Indian J Exp Biol. 1996 Jul;34(7):658-62.
The synthetic laminin pentapeptide amide fragment (LF), Tyr-Ile-Gly-Ser-Arg-NH2 corresponding to a part of B1 chain of the glycoprotein, laminin, and six of its analogues having structural modifications at positions 1, 3 and 4 were synthesized by solid phase method employing mainly 9-fluorenylmethoxycarbonyl-amino acid trichlorophenyl esters as coupling agents and Merrifield resin as the solid support. Their biological activities were studied in vivo by lung tumor colonization assay and in vitro by cell adhesion assay. The activity of synthetic LF was found to correlate with the earlier reported results in both in vivo and in vitro assays. Among the analogues made, [Tyr4] LF and [Thr4]LF were found to inhibit the lung tumor colonies more efficiently than LF itself in the in vivo assay whereas [D- Ser4]LF exhibited almost the same inhibition as LF.

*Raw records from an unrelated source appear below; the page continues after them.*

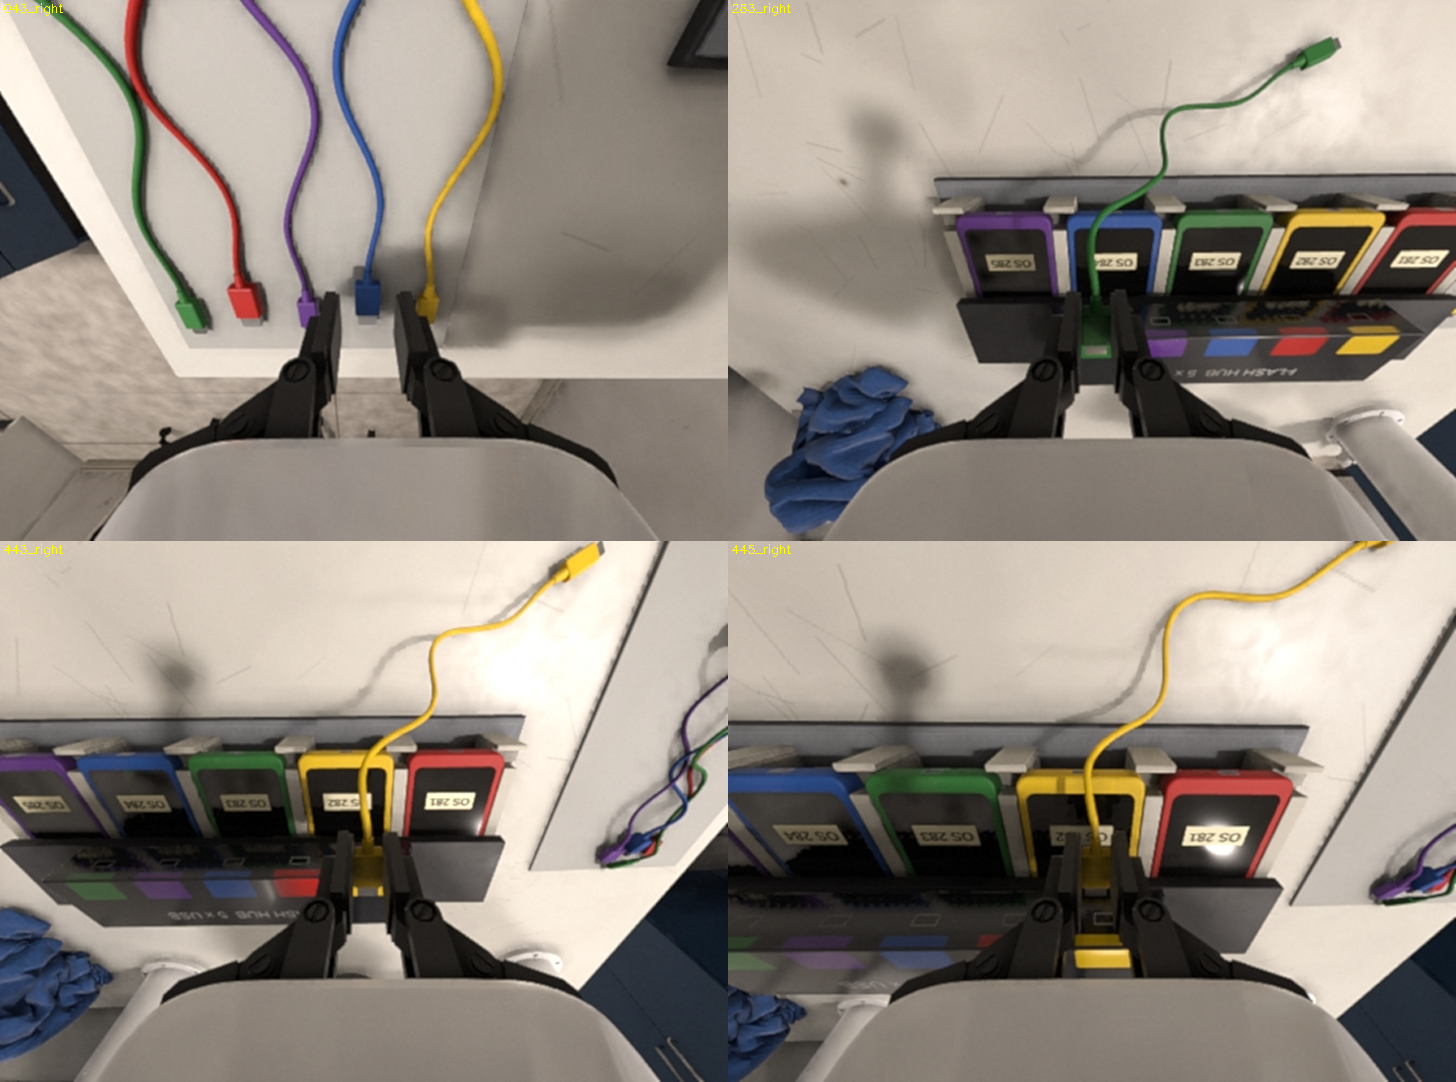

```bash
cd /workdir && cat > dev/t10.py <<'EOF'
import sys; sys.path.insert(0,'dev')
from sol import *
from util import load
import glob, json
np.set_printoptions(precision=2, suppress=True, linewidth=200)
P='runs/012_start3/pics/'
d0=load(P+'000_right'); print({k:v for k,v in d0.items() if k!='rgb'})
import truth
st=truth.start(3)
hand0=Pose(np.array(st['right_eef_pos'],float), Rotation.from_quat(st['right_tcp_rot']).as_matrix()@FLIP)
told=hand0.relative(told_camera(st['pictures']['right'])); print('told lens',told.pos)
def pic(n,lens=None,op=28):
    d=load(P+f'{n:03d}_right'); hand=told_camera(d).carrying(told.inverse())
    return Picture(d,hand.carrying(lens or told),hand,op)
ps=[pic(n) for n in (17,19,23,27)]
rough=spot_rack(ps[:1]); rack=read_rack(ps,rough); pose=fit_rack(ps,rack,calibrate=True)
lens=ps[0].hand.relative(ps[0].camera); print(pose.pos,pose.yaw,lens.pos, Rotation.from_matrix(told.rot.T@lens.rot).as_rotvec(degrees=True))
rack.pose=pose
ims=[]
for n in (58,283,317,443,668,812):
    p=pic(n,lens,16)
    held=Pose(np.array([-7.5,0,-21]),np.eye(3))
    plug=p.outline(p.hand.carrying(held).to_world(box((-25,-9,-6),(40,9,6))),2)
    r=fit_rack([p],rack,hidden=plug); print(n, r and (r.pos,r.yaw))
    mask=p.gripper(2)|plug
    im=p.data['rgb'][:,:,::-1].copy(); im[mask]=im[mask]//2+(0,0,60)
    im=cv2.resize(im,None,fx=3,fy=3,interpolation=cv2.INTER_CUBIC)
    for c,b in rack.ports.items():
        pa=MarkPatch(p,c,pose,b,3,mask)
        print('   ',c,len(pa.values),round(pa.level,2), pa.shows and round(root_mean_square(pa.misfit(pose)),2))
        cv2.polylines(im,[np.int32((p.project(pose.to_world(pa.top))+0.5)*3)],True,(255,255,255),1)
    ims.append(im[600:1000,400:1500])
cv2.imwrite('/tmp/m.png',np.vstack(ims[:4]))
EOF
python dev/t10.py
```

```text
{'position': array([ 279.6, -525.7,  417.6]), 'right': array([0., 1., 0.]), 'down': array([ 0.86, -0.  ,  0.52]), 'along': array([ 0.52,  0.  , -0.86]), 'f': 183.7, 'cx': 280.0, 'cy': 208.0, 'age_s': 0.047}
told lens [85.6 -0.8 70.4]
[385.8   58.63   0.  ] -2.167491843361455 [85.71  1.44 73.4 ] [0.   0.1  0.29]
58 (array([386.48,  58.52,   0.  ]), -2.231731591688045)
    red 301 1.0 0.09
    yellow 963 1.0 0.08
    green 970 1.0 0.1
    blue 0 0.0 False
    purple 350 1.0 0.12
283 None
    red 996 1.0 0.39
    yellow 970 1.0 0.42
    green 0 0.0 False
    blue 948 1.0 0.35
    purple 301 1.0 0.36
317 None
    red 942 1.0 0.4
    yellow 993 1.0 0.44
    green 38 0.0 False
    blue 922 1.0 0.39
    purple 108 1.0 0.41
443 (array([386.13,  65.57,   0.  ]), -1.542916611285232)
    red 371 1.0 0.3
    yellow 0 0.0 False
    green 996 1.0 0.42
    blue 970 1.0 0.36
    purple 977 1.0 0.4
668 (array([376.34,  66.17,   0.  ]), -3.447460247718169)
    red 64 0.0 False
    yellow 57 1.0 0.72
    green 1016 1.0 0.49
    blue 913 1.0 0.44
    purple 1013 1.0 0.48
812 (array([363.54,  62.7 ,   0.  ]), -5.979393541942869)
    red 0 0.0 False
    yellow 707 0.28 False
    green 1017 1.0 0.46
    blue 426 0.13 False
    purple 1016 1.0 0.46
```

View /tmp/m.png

合成层粘连蛋白五肽酰胺片段(LF),即对应糖蛋白层粘连蛋白B1链一部分的Tyr-Ile-Gly-Ser-Arg-NH2,以及在第1、3和4位具有结构修饰的其六种类似物,采用主要以9-芴甲氧羰基 - 氨基酸三氯苯基酯为偶联剂、Merrifield树脂为固相载体的固相法合成。通过肺肿瘤定植试验在体内研究它们的生物学活性,并通过细胞粘附试验在体外进行研究。发现在体内和体外试验中,合成LF的活性与早期报道的结果相关。在所制备的类似物中,在体内试验中发现[ Tyr4]LF和[Thr4]LF比LF本身更有效地抑制肺肿瘤集落,而[D-Ser4]LF表现出与LF几乎相同的抑制作用。